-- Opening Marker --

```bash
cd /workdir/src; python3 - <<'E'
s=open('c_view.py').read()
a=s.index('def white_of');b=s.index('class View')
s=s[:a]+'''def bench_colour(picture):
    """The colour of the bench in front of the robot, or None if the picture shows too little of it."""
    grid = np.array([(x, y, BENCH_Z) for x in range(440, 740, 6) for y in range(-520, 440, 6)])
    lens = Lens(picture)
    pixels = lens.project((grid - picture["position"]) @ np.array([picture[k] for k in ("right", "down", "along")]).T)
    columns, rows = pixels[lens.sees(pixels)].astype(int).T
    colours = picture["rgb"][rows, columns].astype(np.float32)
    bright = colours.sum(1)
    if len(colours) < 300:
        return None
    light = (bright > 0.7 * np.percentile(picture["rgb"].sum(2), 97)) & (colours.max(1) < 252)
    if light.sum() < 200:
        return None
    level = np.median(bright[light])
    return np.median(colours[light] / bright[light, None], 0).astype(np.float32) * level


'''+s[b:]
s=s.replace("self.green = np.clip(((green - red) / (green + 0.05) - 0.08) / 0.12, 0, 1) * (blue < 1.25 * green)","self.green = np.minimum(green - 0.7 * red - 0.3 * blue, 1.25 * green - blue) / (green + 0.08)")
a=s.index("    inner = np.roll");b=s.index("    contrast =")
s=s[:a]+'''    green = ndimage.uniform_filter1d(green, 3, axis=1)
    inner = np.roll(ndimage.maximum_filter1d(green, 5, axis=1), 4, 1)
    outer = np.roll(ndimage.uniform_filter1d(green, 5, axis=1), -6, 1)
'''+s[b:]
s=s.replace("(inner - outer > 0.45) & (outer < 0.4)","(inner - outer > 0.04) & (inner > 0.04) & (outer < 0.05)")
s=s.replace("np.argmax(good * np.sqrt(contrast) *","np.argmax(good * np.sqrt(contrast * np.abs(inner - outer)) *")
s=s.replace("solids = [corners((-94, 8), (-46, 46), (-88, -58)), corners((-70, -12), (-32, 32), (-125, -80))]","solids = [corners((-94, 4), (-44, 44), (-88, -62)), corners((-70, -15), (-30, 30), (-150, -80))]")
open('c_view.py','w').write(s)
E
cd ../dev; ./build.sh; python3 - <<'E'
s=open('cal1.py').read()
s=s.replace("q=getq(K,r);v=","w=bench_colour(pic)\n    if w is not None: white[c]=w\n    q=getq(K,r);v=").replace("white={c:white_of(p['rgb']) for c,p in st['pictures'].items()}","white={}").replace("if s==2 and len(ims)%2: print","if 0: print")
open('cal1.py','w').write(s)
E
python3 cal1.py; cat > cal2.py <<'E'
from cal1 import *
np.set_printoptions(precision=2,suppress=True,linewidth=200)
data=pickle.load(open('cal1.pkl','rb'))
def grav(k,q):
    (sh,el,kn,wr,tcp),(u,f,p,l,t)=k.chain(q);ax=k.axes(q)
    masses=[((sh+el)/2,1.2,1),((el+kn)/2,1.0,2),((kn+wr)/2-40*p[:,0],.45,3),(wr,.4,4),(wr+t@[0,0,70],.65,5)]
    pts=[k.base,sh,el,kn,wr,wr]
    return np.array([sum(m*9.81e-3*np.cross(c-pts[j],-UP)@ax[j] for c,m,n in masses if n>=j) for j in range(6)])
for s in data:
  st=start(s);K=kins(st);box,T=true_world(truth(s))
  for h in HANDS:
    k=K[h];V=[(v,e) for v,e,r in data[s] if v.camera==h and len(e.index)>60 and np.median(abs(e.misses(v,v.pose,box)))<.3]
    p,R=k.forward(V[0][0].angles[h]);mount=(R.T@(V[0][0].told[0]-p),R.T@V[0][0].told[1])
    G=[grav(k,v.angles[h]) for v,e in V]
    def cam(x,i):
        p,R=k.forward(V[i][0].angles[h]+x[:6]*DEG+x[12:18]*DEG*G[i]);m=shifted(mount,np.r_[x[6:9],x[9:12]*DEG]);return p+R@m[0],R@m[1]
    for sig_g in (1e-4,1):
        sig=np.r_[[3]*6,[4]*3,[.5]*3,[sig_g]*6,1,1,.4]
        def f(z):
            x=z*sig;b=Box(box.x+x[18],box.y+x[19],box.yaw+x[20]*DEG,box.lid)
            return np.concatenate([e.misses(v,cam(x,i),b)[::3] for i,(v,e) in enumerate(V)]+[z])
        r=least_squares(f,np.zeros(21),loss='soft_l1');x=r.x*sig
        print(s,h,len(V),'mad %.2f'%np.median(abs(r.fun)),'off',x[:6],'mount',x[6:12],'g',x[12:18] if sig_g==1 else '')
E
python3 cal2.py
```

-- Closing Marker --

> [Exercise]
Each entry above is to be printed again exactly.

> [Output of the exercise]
```bash
cd /workdir/src; python3 - <<'E'
s=open('c_view.py').read()
a=s.index('def white_of');b=s.index('class View')
s=s[:a]+'''def bench_colour(picture):
    """The colour of the bench in front of the robot, or None if the picture shows too little of it."""
    grid = np.array([(x, y, BENCH_Z) for x in range(440, 740, 6) for y in range(-520, 440, 6)])
    lens = Lens(picture)
    pixels = lens.project((grid - picture["position"]) @ np.array([picture[k] for k in ("right", "down", "along")]).T)
    columns, rows = pixels[lens.sees(pixels)].astype(int).T
    colours = picture["rgb"][rows, columns].astype(np.float32)
    bright = colours.sum(1)
    if len(colours) < 300:
        return None
    light = (bright > 0.7 * np.percentile(picture["rgb"].sum(2), 97)) & (colours.max(1) < 252)
    if light.sum() < 200:
        return None
    level = np.median(bright[light])
    return np.median(colours[light] / bright[light, None], 0).astype(np.float32) * level


'''+s[b:]
s=s.replace("self.green = np.clip(((green - red) / (green + 0.05) - 0.08) / 0.12, 0, 1) * (blue < 1.25 * green)","self.green = np.minimum(green - 0.7 * red - 0.3 * blue, 1.25 * green - blue) / (green + 0.08)")
a=s.index("    inner = np.roll");b=s.index("    contrast =")
s=s[:a]+'''    green = ndimage.uniform_filter1d(green, 3, axis=1)
    inner = np.roll(ndimage.maximum_filter1d(green, 5, axis=1), 4, 1)
    outer = np.roll(ndimage.uniform_filter1d(green, 5, axis=1), -6, 1)
'''+s[b:]
s=s.replace("(inner - outer > 0.45) & (outer < 0.4)","(inner - outer > 0.04) & (inner > 0.04) & (outer < 0.05)")
s=s.replace("np.argmax(good * np.sqrt(contrast) *","np.argmax(good * np.sqrt(contrast * np.abs(inner - outer)) *")
s=s.replace("solids = [corners((-94, 8), (-46, 46), (-88, -58)), corners((-70, -12), (-32, 32), (-125, -80))]","solids = [corners((-94, 4), (-44, 44), (-88, -62)), corners((-70, -15), (-30, 30), (-150, -80))]")
open('c_view.py','w').write(s)
E
cd ../dev; ./build.sh; python3 - <<'E'
s=open('cal1.py').read()
s=s.replace("q=getq(K,r);v=","w=bench_colour(pic)\n    if w is not None: white[c]=w\n    q=getq(K,r);v=").replace("white={c:white_of(p['rgb']) for c,p in st['pictures'].items()}","white={}").replace("if s==2 and len(ims)%2: print","if 0: print")
open('cal1.py','w').write(s)
E
python3 cal1.py; cat > cal2.py <<'E'
from cal1 import *
np.set_printoptions(precision=2,suppress=True,linewidth=200)
data=pickle.load(open('cal1.pkl','rb'))
def grav(k,q):
    (sh,el,kn,wr,tcp),(u,f,p,l,t)=k.chain(q);ax=k.axes(q)
    masses=[((sh+el)/2,1.2,1),((el+kn)/2,1.0,2),((kn+wr)/2-40*p[:,0],.45,3),(wr,.4,4),(wr+t@[0,0,70],.65,5)]
    pts=[k.base,sh,el,kn,wr,wr]
    return np.array([sum(m*9.81e-3*np.cross(c-pts[j],-UP)@ax[j] for c,m,n in masses if n>=j) for j in range(6)])
for s in data:
  st=start(s);K=kins(st);box,T=true_world(truth(s))
  for h in HANDS:
    k=K[h];V=[(v,e) for v,e,r in data[s] if v.camera==h and len(e.index)>60 and np.median(abs(e.misses(v,v.pose,box)))<.3]
    p,R=k.forward(V[0][0].angles[h]);mount=(R.T@(V[0][0].told[0]-p),R.T@V[0][0].told[1])
    G=[grav(k,v.angles[h]) for v,e in V]
    def cam(x,i):
        p,R=k.forward(V[i][0].angles[h]+x[:6]*DEG+x[12:18]*DEG*G[i]);m=shifted(mount,np.r_[x[6:9],x[9:12]*DEG]);return p+R@m[0],R@m[1]
    for sig_g in (1e-4,1):
        sig=np.r_[[3]*6,[4]*3,[.5]*3,[sig_g]*6,1,1,.4]
        def f(z):
            x=z*sig;b=Box(box.x+x[18],box.y+x[19],box.yaw+x[20]*DEG,box.lid)
            return np.concatenate([e.misses(v,cam(x,i),b)[::3] for i,(v,e) in enumerate(V)]+[z])
        r=least_squares(f,np.zeros(21),loss='soft_l1');x=r.x*sig
        print(s,h,len(V),'mad %.2f'%np.median(abs(r.fun)),'off',x[:6],'mount',x[6:12],'g',x[12:18] if sig_g==1 else '')
E
python3 cal2.py
```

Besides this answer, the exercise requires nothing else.